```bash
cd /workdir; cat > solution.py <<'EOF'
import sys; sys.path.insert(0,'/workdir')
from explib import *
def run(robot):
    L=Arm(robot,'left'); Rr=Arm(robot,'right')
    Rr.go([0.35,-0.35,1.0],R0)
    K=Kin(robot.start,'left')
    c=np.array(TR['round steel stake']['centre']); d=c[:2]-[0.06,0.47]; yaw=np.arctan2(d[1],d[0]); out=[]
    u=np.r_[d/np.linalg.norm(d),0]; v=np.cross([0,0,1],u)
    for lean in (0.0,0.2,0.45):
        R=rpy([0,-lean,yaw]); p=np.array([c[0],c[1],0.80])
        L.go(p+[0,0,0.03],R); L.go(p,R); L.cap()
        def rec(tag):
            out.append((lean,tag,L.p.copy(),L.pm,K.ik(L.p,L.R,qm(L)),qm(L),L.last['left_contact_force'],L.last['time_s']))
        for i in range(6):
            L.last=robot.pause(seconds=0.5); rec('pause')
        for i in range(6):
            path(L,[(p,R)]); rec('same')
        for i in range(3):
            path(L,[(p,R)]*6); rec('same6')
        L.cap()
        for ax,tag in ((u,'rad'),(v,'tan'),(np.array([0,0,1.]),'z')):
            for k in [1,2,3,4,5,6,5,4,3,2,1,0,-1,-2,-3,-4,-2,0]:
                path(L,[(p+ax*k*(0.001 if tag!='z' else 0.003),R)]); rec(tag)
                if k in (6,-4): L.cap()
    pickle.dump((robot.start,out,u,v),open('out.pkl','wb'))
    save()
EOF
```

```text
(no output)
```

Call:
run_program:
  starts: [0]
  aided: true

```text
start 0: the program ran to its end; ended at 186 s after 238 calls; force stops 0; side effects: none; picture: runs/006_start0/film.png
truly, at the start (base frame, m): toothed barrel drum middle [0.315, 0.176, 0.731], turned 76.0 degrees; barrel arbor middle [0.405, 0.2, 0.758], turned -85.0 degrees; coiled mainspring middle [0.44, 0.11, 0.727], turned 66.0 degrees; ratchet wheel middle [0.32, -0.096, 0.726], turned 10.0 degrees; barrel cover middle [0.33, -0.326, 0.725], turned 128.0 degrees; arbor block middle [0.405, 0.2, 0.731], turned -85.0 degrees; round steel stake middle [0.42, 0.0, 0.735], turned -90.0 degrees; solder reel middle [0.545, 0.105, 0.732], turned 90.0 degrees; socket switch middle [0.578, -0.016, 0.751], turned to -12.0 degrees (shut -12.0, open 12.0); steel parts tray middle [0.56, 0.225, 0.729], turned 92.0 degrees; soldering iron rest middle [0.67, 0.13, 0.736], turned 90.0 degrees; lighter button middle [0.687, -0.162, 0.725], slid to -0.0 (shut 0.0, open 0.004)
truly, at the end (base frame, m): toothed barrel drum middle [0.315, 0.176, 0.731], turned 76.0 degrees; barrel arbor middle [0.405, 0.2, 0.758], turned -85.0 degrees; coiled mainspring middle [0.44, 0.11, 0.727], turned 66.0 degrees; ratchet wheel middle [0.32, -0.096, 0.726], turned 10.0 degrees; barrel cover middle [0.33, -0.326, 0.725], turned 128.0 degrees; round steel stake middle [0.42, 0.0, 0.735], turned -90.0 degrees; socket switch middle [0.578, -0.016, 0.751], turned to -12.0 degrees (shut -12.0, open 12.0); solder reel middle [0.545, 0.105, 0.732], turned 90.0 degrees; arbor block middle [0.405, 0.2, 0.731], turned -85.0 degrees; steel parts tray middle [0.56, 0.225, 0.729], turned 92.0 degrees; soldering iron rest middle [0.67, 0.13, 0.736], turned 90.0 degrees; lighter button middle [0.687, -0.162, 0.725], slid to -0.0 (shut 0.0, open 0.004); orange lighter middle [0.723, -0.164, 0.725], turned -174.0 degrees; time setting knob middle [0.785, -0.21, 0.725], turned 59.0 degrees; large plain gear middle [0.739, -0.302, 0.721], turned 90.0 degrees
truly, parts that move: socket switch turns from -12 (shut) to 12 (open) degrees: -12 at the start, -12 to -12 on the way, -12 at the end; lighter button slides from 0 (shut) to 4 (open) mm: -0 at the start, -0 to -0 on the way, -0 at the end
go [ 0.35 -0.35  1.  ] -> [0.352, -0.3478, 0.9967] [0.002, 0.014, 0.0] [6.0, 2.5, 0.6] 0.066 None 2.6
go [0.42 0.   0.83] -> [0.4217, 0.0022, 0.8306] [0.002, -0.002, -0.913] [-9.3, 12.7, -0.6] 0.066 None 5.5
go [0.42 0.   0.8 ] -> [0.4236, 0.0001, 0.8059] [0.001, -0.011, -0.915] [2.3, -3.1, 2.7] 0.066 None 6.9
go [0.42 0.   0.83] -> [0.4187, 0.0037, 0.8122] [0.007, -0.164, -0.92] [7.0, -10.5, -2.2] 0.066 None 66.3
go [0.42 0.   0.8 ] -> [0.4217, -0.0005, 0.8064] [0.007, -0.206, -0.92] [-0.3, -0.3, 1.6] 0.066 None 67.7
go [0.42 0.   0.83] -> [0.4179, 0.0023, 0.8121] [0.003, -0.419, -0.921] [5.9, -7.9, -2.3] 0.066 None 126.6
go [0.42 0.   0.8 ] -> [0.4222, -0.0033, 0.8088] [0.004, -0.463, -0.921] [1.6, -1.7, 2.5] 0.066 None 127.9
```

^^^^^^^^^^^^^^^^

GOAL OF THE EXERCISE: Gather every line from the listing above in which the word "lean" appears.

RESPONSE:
    for lean in (0.0,0.2,0.45):
        R=rpy([0,-lean,yaw]); p=np.array([c[0],c[1],0.80])
            out.append((lean,tag,L.p.copy(),L.pm,K.ik(L.p,L.R,qm(L)),qm(L),L.last['left_contact_force'],L.last['time_s']))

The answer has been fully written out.